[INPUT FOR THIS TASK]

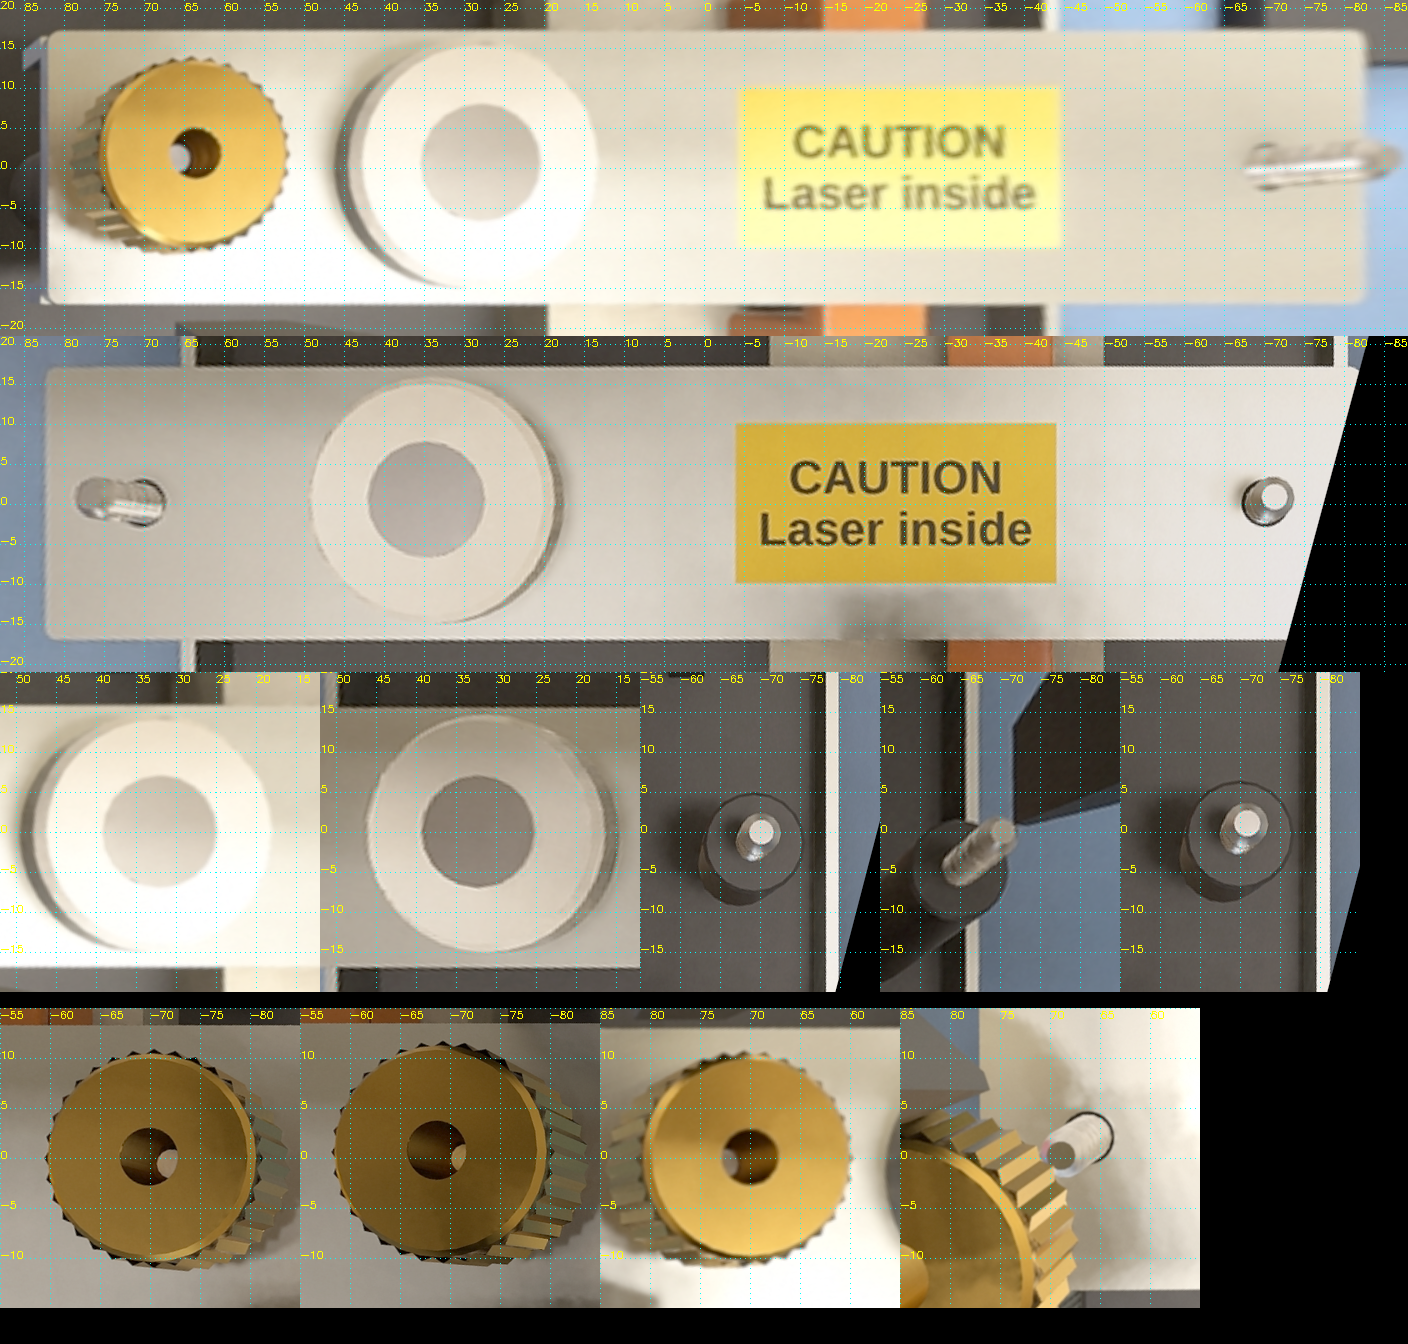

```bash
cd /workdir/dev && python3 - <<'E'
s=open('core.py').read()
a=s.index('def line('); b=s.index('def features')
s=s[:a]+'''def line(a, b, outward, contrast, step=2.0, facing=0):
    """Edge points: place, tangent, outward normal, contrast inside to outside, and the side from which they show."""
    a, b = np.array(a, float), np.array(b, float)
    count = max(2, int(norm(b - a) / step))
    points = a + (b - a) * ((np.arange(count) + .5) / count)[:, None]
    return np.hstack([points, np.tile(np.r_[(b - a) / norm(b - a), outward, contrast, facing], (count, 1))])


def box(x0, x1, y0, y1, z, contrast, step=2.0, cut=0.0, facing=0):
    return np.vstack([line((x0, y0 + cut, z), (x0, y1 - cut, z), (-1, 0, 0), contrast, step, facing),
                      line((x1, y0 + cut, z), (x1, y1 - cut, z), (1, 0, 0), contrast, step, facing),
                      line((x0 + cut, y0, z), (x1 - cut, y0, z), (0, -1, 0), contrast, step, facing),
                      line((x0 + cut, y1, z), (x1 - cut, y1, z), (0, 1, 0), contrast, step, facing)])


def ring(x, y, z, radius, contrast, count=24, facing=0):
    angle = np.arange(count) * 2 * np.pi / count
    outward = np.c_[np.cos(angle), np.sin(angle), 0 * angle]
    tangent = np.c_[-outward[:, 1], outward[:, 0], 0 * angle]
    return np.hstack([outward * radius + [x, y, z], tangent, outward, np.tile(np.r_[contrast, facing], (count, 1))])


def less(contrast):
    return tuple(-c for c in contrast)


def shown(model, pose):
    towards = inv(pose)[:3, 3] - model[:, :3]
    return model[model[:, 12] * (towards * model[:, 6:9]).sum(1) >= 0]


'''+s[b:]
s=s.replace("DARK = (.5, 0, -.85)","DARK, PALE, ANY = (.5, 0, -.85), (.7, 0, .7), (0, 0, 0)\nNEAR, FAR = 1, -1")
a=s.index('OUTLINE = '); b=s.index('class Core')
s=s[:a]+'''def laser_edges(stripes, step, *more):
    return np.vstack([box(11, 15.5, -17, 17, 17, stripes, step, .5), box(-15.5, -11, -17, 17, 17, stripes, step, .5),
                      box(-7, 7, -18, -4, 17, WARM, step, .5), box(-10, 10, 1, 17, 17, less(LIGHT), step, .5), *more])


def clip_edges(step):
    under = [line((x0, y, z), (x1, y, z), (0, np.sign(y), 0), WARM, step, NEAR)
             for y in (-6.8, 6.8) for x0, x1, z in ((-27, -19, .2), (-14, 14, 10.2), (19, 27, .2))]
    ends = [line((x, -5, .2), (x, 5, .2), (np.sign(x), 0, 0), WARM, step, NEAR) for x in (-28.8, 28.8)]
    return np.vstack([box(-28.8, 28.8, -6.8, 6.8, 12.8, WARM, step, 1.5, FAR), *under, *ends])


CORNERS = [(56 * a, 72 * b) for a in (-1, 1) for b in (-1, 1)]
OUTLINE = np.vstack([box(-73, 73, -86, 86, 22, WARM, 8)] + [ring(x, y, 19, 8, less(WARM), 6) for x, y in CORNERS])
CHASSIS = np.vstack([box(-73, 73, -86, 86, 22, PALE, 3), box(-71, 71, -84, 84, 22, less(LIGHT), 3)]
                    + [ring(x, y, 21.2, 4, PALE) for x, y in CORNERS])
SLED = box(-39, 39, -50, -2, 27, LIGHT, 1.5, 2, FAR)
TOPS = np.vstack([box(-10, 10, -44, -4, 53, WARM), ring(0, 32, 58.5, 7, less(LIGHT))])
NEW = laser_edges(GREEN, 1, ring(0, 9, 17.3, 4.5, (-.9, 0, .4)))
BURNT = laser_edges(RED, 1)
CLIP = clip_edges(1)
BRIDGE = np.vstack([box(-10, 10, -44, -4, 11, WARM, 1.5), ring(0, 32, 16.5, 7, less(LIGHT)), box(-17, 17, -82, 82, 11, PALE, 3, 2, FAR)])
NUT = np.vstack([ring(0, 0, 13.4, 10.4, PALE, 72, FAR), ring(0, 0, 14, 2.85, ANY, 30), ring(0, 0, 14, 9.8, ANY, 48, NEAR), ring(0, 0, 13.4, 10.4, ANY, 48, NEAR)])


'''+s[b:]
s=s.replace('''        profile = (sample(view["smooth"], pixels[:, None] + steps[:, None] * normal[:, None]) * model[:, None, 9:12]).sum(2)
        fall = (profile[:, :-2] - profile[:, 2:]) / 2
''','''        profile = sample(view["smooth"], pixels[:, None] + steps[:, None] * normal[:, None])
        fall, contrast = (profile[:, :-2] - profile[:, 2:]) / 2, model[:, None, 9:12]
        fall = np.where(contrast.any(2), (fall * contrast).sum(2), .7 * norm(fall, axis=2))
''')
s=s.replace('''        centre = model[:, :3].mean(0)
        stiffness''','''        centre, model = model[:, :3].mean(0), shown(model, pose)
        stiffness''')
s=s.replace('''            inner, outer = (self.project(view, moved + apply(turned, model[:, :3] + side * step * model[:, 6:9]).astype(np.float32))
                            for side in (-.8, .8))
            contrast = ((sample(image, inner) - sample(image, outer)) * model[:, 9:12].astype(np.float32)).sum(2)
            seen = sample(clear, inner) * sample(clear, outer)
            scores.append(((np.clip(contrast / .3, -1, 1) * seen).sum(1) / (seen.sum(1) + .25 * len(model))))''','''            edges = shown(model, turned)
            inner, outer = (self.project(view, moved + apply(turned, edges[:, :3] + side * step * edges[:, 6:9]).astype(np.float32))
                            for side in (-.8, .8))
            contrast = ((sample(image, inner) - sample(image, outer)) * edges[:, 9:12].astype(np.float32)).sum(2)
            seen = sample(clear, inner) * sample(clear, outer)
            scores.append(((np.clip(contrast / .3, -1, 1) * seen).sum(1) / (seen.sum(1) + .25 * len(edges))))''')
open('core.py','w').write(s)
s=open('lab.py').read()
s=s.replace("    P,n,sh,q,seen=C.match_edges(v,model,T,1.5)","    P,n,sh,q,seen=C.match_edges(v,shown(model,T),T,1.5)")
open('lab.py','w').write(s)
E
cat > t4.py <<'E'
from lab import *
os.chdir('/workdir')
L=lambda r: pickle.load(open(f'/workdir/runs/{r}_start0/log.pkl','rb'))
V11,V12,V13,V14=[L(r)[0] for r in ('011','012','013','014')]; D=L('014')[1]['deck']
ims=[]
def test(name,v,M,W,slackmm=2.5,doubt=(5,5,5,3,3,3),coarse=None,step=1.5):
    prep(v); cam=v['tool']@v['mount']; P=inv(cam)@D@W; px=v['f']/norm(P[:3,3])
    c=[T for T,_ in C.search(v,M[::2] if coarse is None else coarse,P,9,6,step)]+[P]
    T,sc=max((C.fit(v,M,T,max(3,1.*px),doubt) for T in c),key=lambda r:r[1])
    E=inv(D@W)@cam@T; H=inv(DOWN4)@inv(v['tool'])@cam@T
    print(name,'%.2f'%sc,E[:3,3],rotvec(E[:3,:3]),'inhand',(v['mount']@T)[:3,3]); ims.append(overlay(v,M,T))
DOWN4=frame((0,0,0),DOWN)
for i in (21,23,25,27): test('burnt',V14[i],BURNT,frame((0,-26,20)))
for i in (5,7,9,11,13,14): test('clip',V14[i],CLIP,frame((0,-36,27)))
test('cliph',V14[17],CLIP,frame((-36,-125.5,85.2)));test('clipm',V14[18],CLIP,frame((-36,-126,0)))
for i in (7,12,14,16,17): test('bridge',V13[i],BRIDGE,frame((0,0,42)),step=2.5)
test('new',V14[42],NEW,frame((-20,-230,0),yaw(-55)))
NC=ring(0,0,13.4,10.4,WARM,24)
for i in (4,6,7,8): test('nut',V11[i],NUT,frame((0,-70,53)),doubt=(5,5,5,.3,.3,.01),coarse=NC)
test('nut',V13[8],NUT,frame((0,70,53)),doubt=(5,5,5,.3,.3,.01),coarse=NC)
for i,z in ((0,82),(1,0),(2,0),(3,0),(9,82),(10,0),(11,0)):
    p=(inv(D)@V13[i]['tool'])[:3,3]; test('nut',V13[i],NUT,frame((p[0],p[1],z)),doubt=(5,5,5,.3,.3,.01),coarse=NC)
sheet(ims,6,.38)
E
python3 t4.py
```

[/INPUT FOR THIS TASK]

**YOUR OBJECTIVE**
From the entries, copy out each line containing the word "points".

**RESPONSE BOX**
    """Edge points: place, tangent, outward normal, contrast inside to outside, and the side from which they show."""
    points = a + (b - a) * ((np.arange(count) + .5) / count)[:, None]
    return np.hstack([points, np.tile(np.r_[(b - a) / norm(b - a), outward, contrast, facing], (count, 1))])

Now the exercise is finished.